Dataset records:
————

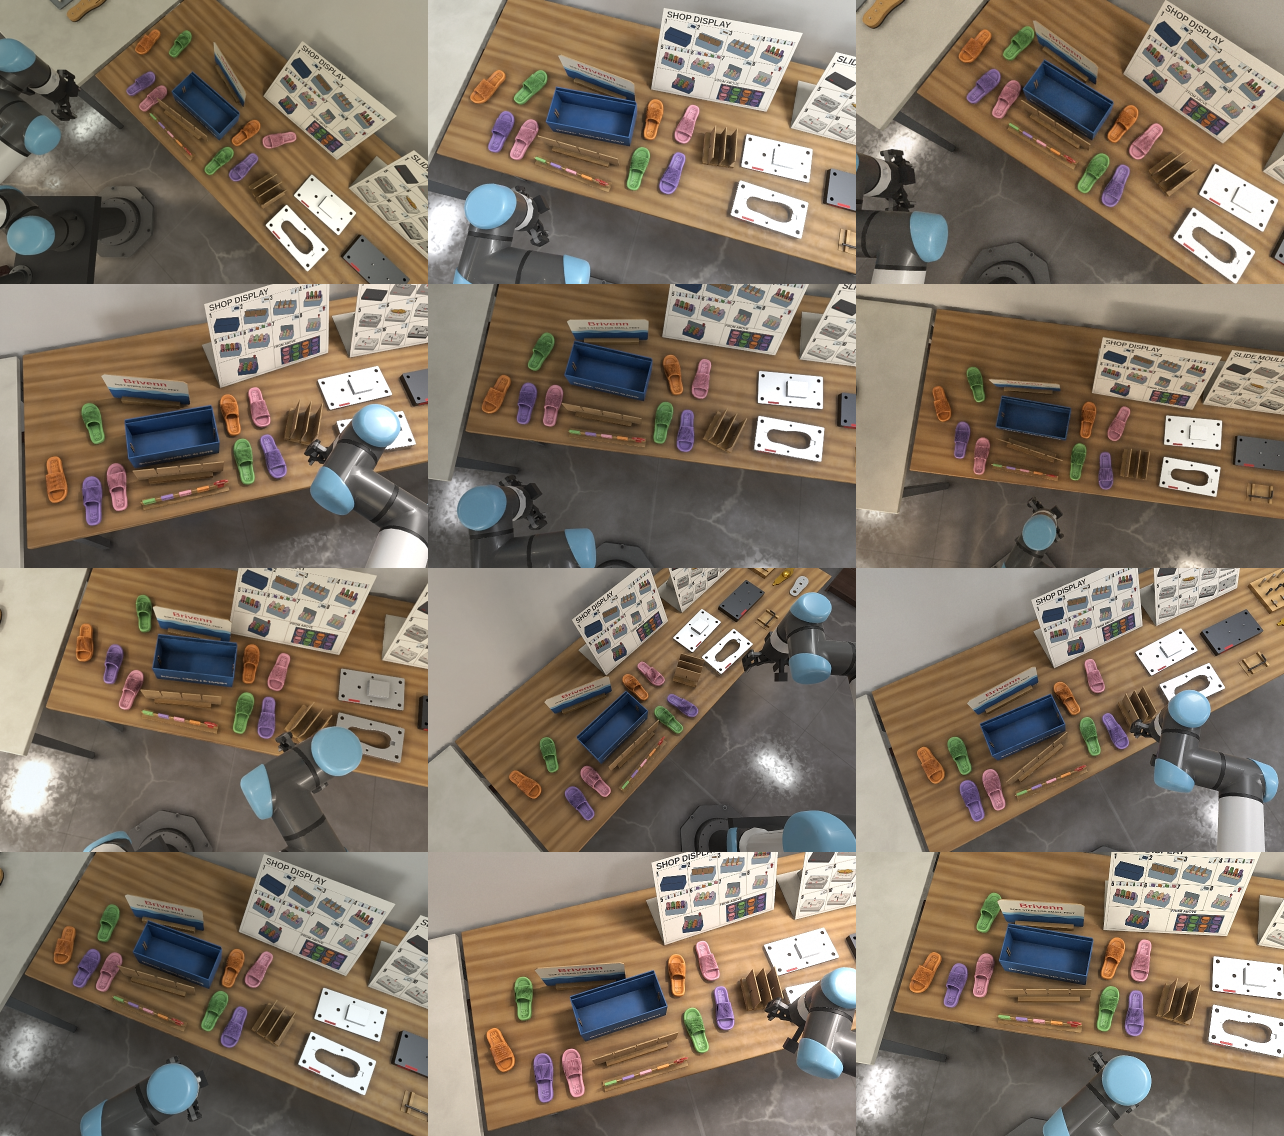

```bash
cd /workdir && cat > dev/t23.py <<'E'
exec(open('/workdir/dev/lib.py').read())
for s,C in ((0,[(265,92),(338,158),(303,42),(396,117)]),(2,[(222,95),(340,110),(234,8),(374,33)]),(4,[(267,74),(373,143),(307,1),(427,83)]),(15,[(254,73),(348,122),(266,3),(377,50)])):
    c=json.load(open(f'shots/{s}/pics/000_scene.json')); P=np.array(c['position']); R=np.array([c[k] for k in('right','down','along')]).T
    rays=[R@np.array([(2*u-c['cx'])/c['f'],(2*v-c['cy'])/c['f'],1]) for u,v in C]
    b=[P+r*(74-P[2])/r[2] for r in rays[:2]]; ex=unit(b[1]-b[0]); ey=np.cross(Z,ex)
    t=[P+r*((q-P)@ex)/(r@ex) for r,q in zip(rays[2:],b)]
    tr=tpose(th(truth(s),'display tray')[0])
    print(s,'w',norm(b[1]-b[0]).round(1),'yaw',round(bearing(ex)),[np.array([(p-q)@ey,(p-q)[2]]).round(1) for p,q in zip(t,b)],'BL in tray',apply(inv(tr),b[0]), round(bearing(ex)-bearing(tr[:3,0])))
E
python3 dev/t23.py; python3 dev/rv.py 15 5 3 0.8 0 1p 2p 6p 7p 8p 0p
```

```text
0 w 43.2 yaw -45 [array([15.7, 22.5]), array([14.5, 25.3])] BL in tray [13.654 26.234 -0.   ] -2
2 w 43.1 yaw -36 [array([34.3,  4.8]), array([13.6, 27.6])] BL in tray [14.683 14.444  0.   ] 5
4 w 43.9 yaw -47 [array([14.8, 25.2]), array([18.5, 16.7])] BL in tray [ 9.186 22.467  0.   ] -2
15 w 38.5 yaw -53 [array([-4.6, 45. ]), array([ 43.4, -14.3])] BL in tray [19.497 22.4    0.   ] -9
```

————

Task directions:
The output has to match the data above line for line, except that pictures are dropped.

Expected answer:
```bash
cd /workdir && cat > dev/t23.py <<'E'
exec(open('/workdir/dev/lib.py').read())
for s,C in ((0,[(265,92),(338,158),(303,42),(396,117)]),(2,[(222,95),(340,110),(234,8),(374,33)]),(4,[(267,74),(373,143),(307,1),(427,83)]),(15,[(254,73),(348,122),(266,3),(377,50)])):
    c=json.load(open(f'shots/{s}/pics/000_scene.json')); P=np.array(c['position']); R=np.array([c[k] for k in('right','down','along')]).T
    rays=[R@np.array([(2*u-c['cx'])/c['f'],(2*v-c['cy'])/c['f'],1]) for u,v in C]
    b=[P+r*(74-P[2])/r[2] for r in rays[:2]]; ex=unit(b[1]-b[0]); ey=np.cross(Z,ex)
    t=[P+r*((q-P)@ex)/(r@ex) for r,q in zip(rays[2:],b)]
    tr=tpose(th(truth(s),'display tray')[0])
    print(s,'w',norm(b[1]-b[0]).round(1),'yaw',round(bearing(ex)),[np.array([(p-q)@ey,(p-q)[2]]).round(1) for p,q in zip(t,b)],'BL in tray',apply(inv(tr),b[0]), round(bearing(ex)-bearing(tr[:3,0])))
E
python3 dev/t23.py; python3 dev/rv.py 15 5 3 0.8 0 1p 2p 6p 7p 8p 0p
```

```text
0 w 43.2 yaw -45 [array([15.7, 22.5]), array([14.5, 25.3])] BL in tray [13.654 26.234 -0.   ] -2
2 w 43.1 yaw -36 [array([34.3,  4.8]), array([13.6, 27.6])] BL in tray [14.683 14.444  0.   ] 5
4 w 43.9 yaw -47 [array([14.8, 25.2]), array([18.5, 16.7])] BL in tray [ 9.186 22.467  0.   ] -2
15 w 38.5 yaw -53 [array([-4.6, 45. ]), array([ 43.4, -14.3])] BL in tray [19.497 22.4    0.   ] -9
```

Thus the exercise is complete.